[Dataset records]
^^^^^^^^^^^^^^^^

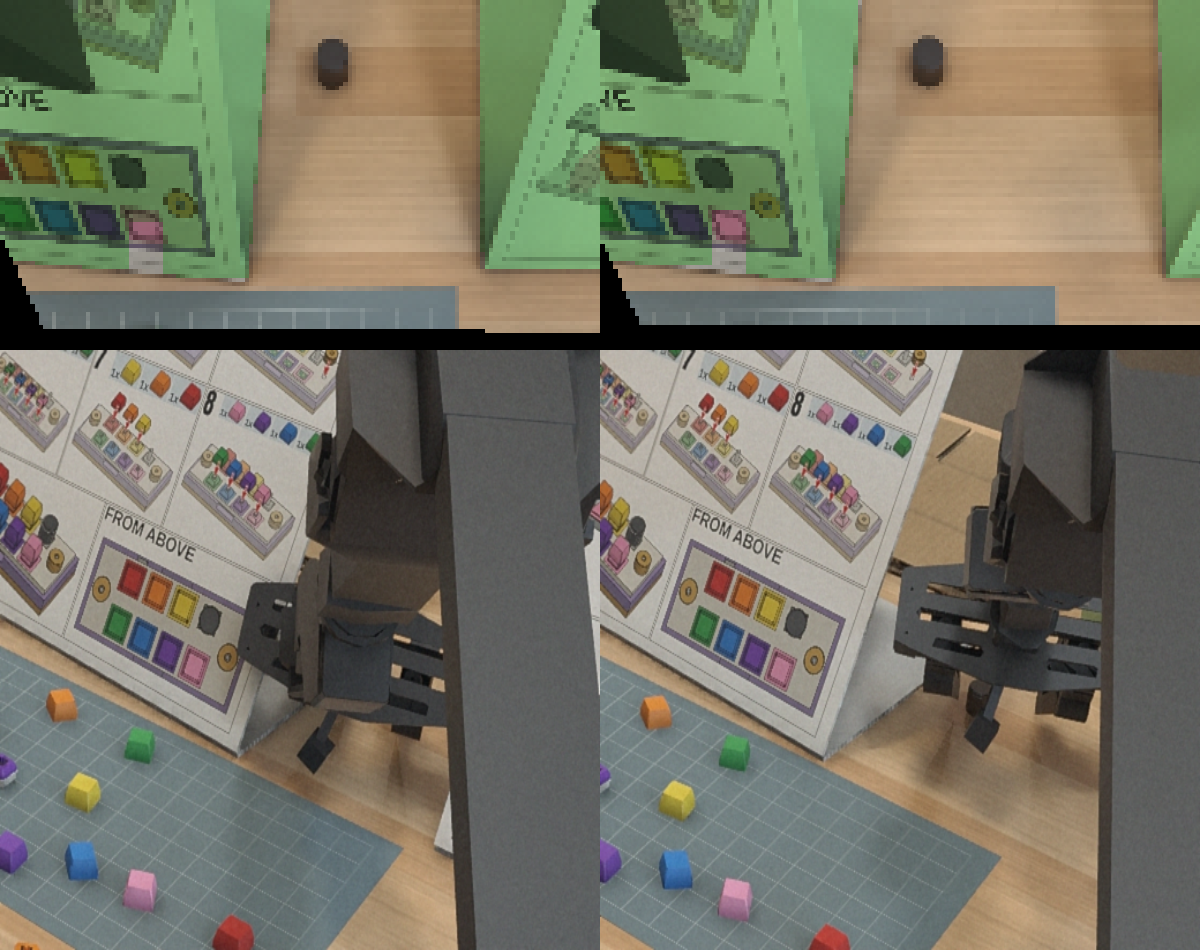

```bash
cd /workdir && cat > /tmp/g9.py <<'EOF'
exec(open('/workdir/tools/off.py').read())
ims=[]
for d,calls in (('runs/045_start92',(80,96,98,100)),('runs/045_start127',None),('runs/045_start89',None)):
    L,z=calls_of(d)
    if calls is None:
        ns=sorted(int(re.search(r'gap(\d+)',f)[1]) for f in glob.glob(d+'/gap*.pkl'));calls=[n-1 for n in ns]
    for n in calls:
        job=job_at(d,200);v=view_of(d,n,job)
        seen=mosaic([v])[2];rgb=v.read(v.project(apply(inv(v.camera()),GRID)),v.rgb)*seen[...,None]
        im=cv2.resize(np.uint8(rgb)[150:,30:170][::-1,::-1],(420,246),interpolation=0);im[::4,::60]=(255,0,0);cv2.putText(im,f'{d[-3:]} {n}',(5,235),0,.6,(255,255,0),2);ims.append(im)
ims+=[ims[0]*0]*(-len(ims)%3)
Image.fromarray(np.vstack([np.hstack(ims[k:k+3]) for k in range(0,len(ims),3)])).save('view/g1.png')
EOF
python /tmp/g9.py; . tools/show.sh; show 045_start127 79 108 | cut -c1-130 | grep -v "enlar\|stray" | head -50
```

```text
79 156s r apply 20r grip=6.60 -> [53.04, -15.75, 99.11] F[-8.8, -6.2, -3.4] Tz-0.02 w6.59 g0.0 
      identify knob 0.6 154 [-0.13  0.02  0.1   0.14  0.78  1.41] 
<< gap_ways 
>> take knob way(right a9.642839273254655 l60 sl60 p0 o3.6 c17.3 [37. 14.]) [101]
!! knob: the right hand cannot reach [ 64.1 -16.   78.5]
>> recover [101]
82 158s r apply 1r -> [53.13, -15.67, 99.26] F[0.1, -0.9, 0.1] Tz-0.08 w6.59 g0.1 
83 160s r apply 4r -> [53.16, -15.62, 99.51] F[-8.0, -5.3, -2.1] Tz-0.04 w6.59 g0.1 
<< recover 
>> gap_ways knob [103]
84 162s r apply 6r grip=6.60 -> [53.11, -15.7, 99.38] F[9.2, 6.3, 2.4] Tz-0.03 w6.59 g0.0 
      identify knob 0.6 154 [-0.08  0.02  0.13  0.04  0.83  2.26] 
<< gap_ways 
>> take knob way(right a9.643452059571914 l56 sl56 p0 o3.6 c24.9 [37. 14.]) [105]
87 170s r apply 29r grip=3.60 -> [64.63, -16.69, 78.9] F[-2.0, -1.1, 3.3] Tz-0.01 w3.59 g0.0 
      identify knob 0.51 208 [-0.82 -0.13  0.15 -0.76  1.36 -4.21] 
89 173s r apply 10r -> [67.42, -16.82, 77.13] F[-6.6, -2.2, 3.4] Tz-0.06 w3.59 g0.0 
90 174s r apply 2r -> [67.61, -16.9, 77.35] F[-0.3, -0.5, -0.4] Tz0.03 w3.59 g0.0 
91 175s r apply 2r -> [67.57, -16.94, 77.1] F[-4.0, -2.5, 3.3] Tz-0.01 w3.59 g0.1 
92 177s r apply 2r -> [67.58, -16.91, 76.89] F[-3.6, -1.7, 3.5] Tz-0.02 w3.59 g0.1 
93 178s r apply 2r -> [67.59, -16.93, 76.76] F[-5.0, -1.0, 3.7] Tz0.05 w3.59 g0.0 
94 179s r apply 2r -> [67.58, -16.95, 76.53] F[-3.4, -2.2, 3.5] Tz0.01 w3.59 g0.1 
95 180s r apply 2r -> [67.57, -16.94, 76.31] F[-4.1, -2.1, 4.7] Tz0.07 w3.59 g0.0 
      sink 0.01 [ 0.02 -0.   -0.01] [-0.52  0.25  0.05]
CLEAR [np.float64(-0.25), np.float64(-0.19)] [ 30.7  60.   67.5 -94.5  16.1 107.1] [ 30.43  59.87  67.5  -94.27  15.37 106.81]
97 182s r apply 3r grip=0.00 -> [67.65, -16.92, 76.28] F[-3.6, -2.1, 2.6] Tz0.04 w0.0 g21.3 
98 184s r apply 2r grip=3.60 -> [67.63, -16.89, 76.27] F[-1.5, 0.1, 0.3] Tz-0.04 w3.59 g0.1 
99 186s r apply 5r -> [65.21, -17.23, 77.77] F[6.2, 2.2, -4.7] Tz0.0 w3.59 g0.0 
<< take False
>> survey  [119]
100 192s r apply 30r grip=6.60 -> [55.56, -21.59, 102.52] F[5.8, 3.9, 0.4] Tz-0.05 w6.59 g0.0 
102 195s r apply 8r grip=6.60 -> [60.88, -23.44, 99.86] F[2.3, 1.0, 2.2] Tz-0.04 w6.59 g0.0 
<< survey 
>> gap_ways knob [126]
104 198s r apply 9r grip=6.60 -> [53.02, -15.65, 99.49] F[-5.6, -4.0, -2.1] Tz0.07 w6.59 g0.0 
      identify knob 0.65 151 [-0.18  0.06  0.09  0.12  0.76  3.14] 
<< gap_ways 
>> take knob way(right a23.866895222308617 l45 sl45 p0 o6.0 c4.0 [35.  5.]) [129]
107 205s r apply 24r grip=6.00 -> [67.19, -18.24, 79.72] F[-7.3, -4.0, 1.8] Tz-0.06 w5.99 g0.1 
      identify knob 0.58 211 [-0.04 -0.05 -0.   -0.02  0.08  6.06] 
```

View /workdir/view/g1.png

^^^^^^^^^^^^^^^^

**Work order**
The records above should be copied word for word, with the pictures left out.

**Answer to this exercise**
```bash
cd /workdir && cat > /tmp/g9.py <<'EOF'
exec(open('/workdir/tools/off.py').read())
ims=[]
for d,calls in (('runs/045_start92',(80,96,98,100)),('runs/045_start127',None),('runs/045_start89',None)):
    L,z=calls_of(d)
    if calls is None:
        ns=sorted(int(re.search(r'gap(\d+)',f)[1]) for f in glob.glob(d+'/gap*.pkl'));calls=[n-1 for n in ns]
    for n in calls:
        job=job_at(d,200);v=view_of(d,n,job)
        seen=mosaic([v])[2];rgb=v.read(v.project(apply(inv(v.camera()),GRID)),v.rgb)*seen[...,None]
        im=cv2.resize(np.uint8(rgb)[150:,30:170][::-1,::-1],(420,246),interpolation=0);im[::4,::60]=(255,0,0);cv2.putText(im,f'{d[-3:]} {n}',(5,235),0,.6,(255,255,0),2);ims.append(im)
ims+=[ims[0]*0]*(-len(ims)%3)
Image.fromarray(np.vstack([np.hstack(ims[k:k+3]) for k in range(0,len(ims),3)])).save('view/g1.png')
EOF
python /tmp/g9.py; . tools/show.sh; show 045_start127 79 108 | cut -c1-130 | grep -v "enlar\|stray" | head -50
```

```text
79 156s r apply 20r grip=6.60 -> [53.04, -15.75, 99.11] F[-8.8, -6.2, -3.4] Tz-0.02 w6.59 g0.0 
      identify knob 0.6 154 [-0.13  0.02  0.1   0.14  0.78  1.41] 
<< gap_ways 
>> take knob way(right a9.642839273254655 l60 sl60 p0 o3.6 c17.3 [37. 14.]) [101]
!! knob: the right hand cannot reach [ 64.1 -16.   78.5]
>> recover [101]
82 158s r apply 1r -> [53.13, -15.67, 99.26] F[0.1, -0.9, 0.1] Tz-0.08 w6.59 g0.1 
83 160s r apply 4r -> [53.16, -15.62, 99.51] F[-8.0, -5.3, -2.1] Tz-0.04 w6.59 g0.1 
<< recover 
>> gap_ways knob [103]
84 162s r apply 6r grip=6.60 -> [53.11, -15.7, 99.38] F[9.2, 6.3, 2.4] Tz-0.03 w6.59 g0.0 
      identify knob 0.6 154 [-0.08  0.02  0.13  0.04  0.83  2.26] 
<< gap_ways 
>> take knob way(right a9.643452059571914 l56 sl56 p0 o3.6 c24.9 [37. 14.]) [105]
87 170s r apply 29r grip=3.60 -> [64.63, -16.69, 78.9] F[-2.0, -1.1, 3.3] Tz-0.01 w3.59 g0.0 
      identify knob 0.51 208 [-0.82 -0.13  0.15 -0.76  1.36 -4.21] 
89 173s r apply 10r -> [67.42, -16.82, 77.13] F[-6.6, -2.2, 3.4] Tz-0.06 w3.59 g0.0 
90 174s r apply 2r -> [67.61, -16.9, 77.35] F[-0.3, -0.5, -0.4] Tz0.03 w3.59 g0.0 
91 175s r apply 2r -> [67.57, -16.94, 77.1] F[-4.0, -2.5, 3.3] Tz-0.01 w3.59 g0.1 
92 177s r apply 2r -> [67.58, -16.91, 76.89] F[-3.6, -1.7, 3.5] Tz-0.02 w3.59 g0.1 
93 178s r apply 2r -> [67.59, -16.93, 76.76] F[-5.0, -1.0, 3.7] Tz0.05 w3.59 g0.0 
94 179s r apply 2r -> [67.58, -16.95, 76.53] F[-3.4, -2.2, 3.5] Tz0.01 w3.59 g0.1 
95 180s r apply 2r -> [67.57, -16.94, 76.31] F[-4.1, -2.1, 4.7] Tz0.07 w3.59 g0.0 
      sink 0.01 [ 0.02 -0.   -0.01] [-0.52  0.25  0.05]
CLEAR [np.float64(-0.25), np.float64(-0.19)] [ 30.7  60.   67.5 -94.5  16.1 107.1] [ 30.43  59.87  67.5  -94.27  15.37 106.81]
97 182s r apply 3r grip=0.00 -> [67.65, -16.92, 76.28] F[-3.6, -2.1, 2.6] Tz0.04 w0.0 g21.3 
98 184s r apply 2r grip=3.60 -> [67.63, -16.89, 76.27] F[-1.5, 0.1, 0.3] Tz-0.04 w3.59 g0.1 
99 186s r apply 5r -> [65.21, -17.23, 77.77] F[6.2, 2.2, -4.7] Tz0.0 w3.59 g0.0 
<< take False
>> survey  [119]
100 192s r apply 30r grip=6.60 -> [55.56, -21.59, 102.52] F[5.8, 3.9, 0.4] Tz-0.05 w6.59 g0.0 
102 195s r apply 8r grip=6.60 -> [60.88, -23.44, 99.86] F[2.3, 1.0, 2.2] Tz-0.04 w6.59 g0.0 
<< survey 
>> gap_ways knob [126]
104 198s r apply 9r grip=6.60 -> [53.02, -15.65, 99.49] F[-5.6, -4.0, -2.1] Tz0.07 w6.59 g0.0 
      identify knob 0.65 151 [-0.18  0.06  0.09  0.12  0.76  3.14] 
<< gap_ways 
>> take knob way(right a23.866895222308617 l45 sl45 p0 o6.0 c4.0 [35.  5.]) [129]
107 205s r apply 24r grip=6.00 -> [67.19, -18.24, 79.72] F[-7.3, -4.0, 1.8] Tz-0.06 w5.99 g0.1 
      identify knob 0.58 211 [-0.04 -0.05 -0.   -0.02  0.08  6.06] 
```

View /workdir/view/g1.png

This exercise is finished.